Kemudian kedua nya berbarengan berdiam diri, tidak berkata apa apa lagi.
"Kok diam?" tanya Yuanchi Juan.
"Hhh!" Ridho menarik nafas beratnya.
"Abang marah?" tanya wanita cantik itu seraya menatap kearah Ridho.
Ridho tidak menyahut, hanya kepala nya saja yang di gelengkan nya.
"Iya deh!, Abang yang benar Anchi yang salah kok maaf ya!" ucap wanita cantik itu.
Buru buru Ridho menoleh kearah Wanita cantik itu, tiba tiba dia seperti melihat pribadi Anastasya ada pada dara cantik itu.
Pribadi yang selalu mengalah tanpa mau egois pada nya, bagai manapun mereka berselisih pendapat.
Rasa rindu yang tiba tiba membuncah didalam hati Ridho, rindu laut tanpa dermaga tempat berlabuh lagi, rindu gunung pada angin laut tempat bermanja.

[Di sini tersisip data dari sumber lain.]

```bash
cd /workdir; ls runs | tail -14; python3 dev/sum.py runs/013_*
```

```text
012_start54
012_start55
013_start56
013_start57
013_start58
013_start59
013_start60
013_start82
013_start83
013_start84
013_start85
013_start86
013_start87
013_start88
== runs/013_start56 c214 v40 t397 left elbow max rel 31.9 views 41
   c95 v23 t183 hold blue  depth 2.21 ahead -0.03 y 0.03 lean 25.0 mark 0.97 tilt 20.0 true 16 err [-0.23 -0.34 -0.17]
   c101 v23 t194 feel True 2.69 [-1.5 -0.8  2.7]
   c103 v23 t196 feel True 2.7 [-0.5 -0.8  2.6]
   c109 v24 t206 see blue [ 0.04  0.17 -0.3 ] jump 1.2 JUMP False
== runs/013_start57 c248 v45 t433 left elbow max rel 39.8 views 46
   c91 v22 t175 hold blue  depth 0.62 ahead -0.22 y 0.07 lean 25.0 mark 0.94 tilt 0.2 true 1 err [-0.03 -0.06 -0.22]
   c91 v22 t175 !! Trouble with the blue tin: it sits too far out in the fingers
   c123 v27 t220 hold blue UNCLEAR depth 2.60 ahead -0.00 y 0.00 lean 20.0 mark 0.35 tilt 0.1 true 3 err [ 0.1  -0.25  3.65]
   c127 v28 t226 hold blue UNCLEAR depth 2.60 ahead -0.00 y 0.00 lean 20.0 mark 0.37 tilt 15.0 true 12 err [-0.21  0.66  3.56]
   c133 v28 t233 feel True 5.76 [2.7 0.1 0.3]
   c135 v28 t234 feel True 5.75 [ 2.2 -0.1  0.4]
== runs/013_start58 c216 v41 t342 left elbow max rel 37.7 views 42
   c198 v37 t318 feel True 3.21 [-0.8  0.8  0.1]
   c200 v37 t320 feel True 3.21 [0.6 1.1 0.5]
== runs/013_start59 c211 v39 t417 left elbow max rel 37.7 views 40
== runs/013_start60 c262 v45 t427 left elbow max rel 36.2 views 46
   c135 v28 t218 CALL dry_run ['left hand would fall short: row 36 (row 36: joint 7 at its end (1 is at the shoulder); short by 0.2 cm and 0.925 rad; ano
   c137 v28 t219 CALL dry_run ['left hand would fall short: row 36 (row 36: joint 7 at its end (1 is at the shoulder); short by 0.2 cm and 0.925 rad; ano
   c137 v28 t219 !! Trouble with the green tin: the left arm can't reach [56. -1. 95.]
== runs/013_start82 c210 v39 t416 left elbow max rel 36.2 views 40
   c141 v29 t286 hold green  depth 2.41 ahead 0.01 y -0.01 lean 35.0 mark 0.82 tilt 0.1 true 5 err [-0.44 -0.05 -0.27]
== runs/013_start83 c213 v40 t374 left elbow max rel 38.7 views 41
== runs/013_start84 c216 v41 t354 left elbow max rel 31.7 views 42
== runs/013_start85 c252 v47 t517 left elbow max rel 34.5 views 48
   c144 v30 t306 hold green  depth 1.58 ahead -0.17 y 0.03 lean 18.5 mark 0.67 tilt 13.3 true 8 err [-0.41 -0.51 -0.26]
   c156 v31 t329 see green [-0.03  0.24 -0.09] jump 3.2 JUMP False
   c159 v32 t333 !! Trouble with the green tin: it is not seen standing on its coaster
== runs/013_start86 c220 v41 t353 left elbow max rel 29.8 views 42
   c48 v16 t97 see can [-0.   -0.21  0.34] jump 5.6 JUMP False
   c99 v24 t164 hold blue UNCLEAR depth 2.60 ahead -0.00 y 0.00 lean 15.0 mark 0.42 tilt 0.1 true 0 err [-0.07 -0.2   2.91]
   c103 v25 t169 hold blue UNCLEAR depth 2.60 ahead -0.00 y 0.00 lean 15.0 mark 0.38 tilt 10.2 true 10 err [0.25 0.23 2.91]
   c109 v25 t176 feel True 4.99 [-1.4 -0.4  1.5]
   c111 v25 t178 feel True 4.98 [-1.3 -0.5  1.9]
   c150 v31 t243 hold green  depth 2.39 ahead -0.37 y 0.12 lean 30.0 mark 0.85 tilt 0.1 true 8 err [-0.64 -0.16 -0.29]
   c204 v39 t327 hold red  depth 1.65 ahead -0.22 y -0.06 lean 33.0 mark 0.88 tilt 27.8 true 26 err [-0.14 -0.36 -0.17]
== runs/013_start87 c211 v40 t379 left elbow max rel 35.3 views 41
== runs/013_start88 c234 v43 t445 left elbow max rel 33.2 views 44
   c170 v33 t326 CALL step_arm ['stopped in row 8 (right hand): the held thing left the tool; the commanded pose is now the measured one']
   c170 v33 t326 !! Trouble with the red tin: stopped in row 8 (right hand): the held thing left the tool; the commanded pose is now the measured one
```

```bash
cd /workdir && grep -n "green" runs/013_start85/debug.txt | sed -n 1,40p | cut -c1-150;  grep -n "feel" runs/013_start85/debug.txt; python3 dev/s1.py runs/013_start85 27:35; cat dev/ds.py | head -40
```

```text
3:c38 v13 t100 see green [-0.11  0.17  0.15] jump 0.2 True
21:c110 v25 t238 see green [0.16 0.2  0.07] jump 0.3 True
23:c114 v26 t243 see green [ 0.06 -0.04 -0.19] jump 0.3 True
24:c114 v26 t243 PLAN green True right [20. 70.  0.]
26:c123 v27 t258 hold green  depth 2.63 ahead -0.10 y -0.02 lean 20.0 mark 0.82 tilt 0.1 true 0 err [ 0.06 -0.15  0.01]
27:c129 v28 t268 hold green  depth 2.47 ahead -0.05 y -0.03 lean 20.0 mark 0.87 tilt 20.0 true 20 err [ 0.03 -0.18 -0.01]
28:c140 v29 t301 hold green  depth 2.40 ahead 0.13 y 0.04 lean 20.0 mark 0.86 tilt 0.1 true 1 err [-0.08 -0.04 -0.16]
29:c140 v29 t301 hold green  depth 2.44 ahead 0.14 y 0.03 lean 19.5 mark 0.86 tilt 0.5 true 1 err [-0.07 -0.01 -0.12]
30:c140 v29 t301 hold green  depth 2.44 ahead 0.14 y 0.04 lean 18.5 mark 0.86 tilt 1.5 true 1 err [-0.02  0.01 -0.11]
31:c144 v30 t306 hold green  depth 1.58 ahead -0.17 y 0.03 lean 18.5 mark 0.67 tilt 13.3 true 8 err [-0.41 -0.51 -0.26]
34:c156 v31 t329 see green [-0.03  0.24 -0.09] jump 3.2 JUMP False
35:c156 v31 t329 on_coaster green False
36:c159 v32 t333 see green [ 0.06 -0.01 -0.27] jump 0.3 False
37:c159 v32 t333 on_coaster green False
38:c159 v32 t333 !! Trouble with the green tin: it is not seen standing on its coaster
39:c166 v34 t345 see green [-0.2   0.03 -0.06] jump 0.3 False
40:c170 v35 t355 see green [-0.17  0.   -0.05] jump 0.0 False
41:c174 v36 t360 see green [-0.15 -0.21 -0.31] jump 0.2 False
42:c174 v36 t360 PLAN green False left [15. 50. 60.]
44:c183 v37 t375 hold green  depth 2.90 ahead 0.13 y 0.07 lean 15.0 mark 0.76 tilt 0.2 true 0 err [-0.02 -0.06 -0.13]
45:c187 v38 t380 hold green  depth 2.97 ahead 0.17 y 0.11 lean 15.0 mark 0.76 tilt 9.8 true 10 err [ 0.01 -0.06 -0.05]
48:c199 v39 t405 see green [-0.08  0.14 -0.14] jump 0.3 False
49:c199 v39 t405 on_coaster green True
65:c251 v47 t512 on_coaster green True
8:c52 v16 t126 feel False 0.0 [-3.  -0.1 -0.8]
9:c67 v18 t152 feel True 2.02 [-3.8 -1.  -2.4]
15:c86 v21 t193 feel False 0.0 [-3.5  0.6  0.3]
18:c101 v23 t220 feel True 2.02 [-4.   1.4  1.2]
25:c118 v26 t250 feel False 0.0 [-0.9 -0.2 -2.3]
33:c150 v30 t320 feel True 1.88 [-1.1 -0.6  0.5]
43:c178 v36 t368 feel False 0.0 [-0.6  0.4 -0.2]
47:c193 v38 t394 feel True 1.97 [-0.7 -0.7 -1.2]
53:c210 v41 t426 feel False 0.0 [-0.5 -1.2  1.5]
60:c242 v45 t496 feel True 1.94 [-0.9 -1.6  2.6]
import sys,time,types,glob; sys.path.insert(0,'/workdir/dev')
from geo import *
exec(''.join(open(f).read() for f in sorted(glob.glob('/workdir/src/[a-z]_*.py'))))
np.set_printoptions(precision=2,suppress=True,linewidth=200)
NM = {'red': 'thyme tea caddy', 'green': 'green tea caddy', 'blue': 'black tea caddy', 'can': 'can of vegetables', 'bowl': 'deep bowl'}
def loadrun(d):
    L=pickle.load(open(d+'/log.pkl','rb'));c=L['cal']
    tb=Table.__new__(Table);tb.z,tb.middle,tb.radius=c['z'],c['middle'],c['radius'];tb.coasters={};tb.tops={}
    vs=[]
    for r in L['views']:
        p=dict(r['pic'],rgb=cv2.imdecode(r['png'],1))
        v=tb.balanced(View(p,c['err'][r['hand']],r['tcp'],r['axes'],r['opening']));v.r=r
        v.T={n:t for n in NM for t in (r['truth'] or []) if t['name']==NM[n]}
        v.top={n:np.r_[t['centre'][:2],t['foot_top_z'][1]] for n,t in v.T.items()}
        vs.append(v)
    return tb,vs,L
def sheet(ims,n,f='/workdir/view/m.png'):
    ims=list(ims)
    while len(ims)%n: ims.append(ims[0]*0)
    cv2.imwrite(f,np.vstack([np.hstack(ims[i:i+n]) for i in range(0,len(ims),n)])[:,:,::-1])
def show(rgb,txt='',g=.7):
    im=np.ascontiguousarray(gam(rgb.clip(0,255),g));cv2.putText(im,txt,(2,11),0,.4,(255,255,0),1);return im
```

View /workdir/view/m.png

Yuanchi Juan melihat dua bulir air bening jatuh menggelinding di pipi pemuda itu, sebelum buru buru pemuda itu memalingkan wajah nya, menatap kearah pintu gerbang pondok pesantren.
Yuanchi Juan menarik nafasnya dalam-dalam, "sedalam itukan luka mu?, sehancur itukah hati mu, sebesar itukah cinta mu pada nya, aku iri menjadi diri nya, yang dicintai hingga tarikan nafas yang terakhir, yang setia seperti setia nya pagi pada malam, setia nya muara pada laut, setia nya ombak pada pantai" kata hati Yuanchi Juan.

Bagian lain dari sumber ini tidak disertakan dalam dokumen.